ARE THERE PHILOSOPHY JOKES?
Of course! For example:
Waiter: “More wine M. Descartes?” Descartes: “I think not.” And then Descartes disappeared…
Nihilism means nothing to me.
What if you cross a philosopher with a gangster?
You get an offer you can’t understand…
Kleptomaniacs take things literally.
The philosophy professor enters on the day of the final exam and places a chair on the table at the front of the classroom, then writes on the whiteboard: “Using everything you have learned this semester, prove this chair does not exist.” Most of the students begin writing. One of them gets up after a minute, hands her paper to the professor, and leaves. Another student asks what the departing classmate wrote. The professor picks up her paper and reads: “What chair?”

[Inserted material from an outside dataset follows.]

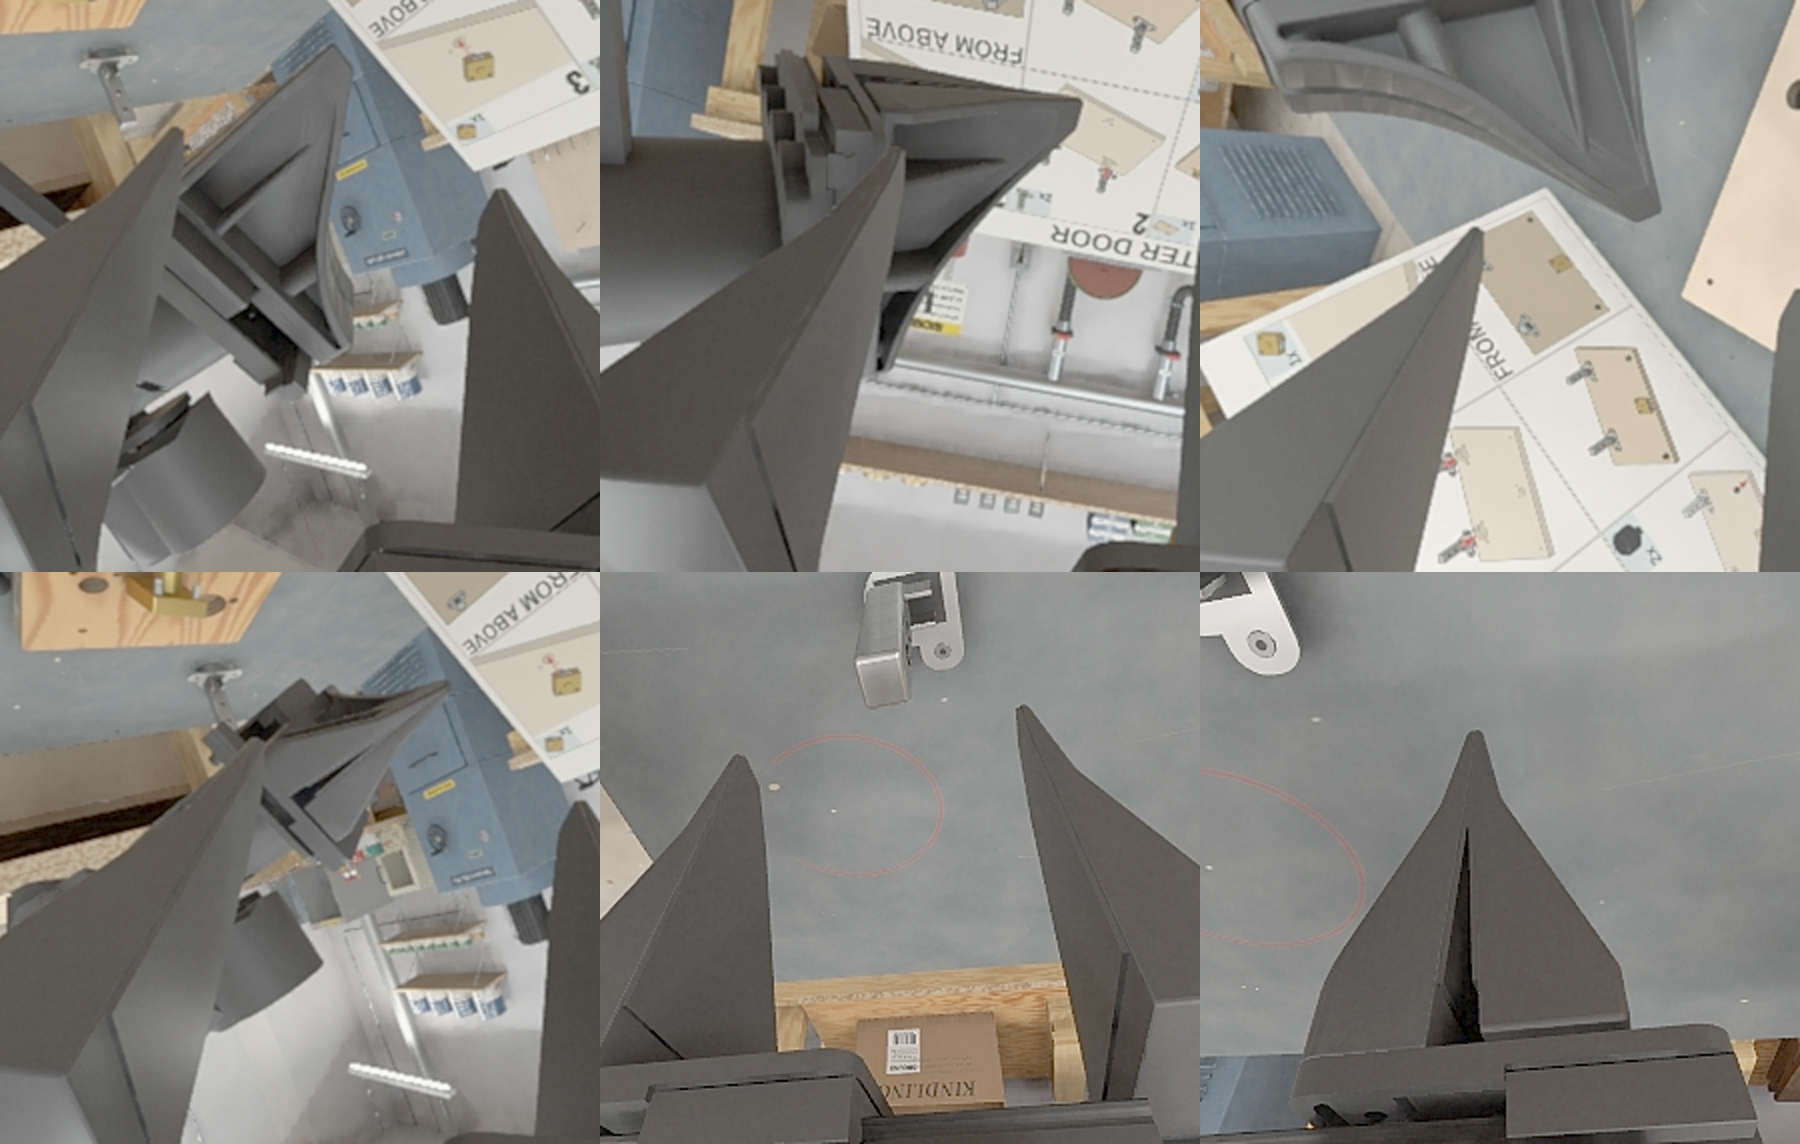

Aristotle: To be is to do.
Sartre: To do is to be.
Sinatra: Do be do be do.
Theologian: “Philosophers are like a blind persons looking for something that isn’t there.”
Philosopher: “Perhaps; but if they were theologians, they’d find it!”
A voice came to Charlie Brown, saying: “Cheer up. Things could be worse.” So he cheered up and, sure enough, things got worse…
Three men die in December and find themselves at the Gates. They’re told they must each contribute a reminder of christmas. The first says, “Jingle Bells.” The second says, “White Christmas.” The third fishes a pair of panties from his pocket and says, “These are Carol’s”
The dyslexic philosophy student decided he was “DOG”
The most important quality for life is sincerity. So, if you can fake that, you’ve got it made…
How do you get a philosophy major off your front porch?
Pay him for the pizza.
Finally:
Two guys walk into a bar. The third one ducks.